白初念郁悶不已,心思煩亂,撐着一把油紙傘往外走,宮道像是一條流淌的河,宮牆、樹木模模糊糊。
護城河一夜暴漲,水位幾乎與道路齊平。
她立于橋上,粗大的雨點兒落下,從傘尖滑下,有些俏皮地打濕她的長發。
透過雨簾望去遠處,天地間迷蒙蒙一片。
瞧見遠處幾個模糊的身影越走越近,人還未來到她跟前,一聲低沉嚴肅的聲音響起,“你雖是命大,可你能不能不要再礙人眼了?”

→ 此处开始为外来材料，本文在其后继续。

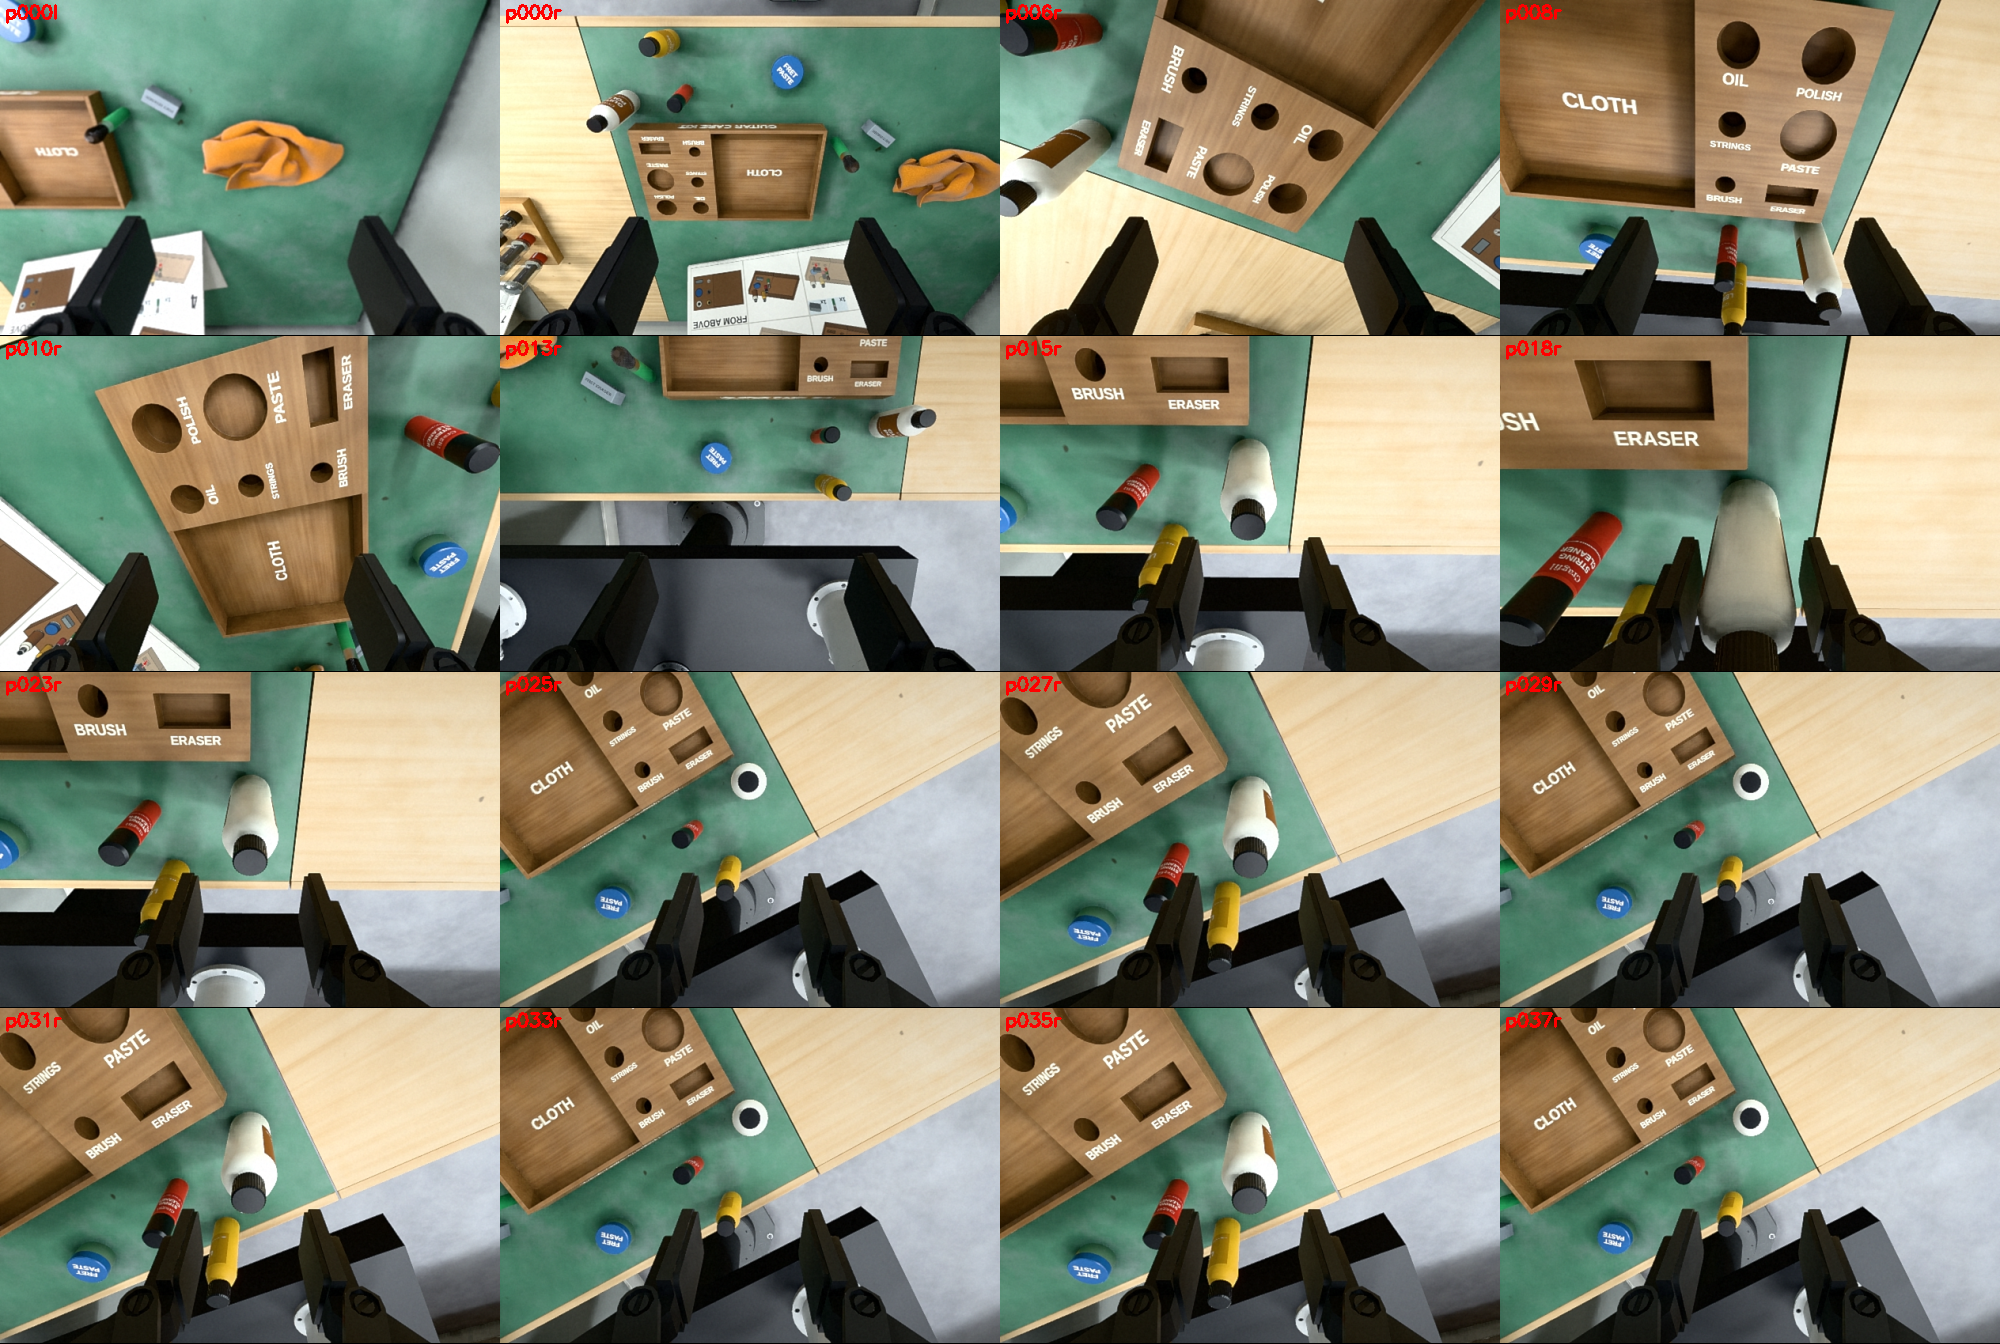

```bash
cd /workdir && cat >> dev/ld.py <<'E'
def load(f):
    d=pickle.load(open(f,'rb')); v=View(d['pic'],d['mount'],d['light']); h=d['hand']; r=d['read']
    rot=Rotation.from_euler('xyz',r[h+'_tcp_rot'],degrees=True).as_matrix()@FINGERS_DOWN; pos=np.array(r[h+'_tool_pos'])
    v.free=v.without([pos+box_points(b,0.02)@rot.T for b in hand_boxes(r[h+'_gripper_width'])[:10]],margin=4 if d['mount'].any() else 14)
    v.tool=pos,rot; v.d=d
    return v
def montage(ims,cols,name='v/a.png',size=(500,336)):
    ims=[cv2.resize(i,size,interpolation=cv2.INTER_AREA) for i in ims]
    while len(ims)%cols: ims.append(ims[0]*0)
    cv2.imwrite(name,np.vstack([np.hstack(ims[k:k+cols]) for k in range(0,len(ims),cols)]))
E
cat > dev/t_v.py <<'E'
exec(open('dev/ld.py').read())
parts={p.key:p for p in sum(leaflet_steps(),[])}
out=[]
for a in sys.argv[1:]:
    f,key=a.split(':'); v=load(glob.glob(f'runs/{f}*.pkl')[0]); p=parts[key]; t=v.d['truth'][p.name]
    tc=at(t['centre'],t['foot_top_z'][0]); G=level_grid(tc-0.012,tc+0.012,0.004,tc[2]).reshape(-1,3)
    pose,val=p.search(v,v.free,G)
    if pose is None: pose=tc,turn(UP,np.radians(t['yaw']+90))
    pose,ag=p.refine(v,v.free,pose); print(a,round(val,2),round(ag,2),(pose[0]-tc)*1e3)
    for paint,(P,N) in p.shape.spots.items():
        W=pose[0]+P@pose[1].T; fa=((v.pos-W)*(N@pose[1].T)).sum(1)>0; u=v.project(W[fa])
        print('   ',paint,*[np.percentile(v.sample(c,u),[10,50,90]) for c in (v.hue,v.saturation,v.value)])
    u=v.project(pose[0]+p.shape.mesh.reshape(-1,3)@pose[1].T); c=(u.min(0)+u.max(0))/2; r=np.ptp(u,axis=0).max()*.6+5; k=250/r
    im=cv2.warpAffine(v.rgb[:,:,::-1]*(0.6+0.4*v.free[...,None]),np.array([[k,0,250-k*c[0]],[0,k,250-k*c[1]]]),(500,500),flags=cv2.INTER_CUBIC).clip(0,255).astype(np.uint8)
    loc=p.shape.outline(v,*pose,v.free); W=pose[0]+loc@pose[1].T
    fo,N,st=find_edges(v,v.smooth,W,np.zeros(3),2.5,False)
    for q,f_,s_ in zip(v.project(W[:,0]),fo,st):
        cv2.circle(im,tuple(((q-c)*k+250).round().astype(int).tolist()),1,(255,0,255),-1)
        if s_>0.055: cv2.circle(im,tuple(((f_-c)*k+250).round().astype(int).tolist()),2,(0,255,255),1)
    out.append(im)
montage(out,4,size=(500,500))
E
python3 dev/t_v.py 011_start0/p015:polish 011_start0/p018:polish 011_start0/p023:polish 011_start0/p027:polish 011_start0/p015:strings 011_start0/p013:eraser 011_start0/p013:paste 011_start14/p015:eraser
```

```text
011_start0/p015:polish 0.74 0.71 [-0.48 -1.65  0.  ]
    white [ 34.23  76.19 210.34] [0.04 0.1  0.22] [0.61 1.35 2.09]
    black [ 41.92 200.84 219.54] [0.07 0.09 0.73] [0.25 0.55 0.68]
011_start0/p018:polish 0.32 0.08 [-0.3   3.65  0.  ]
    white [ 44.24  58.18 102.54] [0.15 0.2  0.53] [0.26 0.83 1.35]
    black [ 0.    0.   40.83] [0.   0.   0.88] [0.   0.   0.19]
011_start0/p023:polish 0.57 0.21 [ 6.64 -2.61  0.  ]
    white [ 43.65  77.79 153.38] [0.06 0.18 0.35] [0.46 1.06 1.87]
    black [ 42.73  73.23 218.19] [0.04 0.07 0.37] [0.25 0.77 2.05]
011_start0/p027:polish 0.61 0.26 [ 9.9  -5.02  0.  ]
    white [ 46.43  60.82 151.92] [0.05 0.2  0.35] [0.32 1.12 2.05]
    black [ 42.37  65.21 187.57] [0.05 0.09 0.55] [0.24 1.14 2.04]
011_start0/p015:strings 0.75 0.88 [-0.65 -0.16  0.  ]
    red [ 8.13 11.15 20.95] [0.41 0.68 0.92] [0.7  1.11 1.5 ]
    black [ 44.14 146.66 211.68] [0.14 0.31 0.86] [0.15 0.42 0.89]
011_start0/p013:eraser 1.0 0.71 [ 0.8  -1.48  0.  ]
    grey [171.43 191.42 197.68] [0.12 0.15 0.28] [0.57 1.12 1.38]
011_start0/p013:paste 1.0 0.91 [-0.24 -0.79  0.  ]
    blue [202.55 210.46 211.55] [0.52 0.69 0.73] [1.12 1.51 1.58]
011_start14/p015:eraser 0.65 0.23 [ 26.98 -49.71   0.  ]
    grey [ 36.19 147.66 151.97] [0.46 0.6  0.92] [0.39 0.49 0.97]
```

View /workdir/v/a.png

白初念直視着眼前人,蹙笑道:“您在害怕什麼?想殺奴婢需要顧慮重重嗎?”
九爺目光如劍,“我是不想弄髒了自己的手。”
白初念悠悠一笑,“奴婢再怎麼髒,也沒有你心思肮髒。”她面帶傲色,說得理直氣壯。
出人意料,這次九爺沒有歇斯底裡的怒吼,沒有惡毒的咒罵,隻是目露兇光,狠瞪着她。
白初念冷笑,眼底滿是嘲諷厭惡,“你們不要想着怎麼跟奴婢鬥嘴,這暴雨連連,要是引發一場災難,或是黃河決堤了,那還有你們忙的呢。”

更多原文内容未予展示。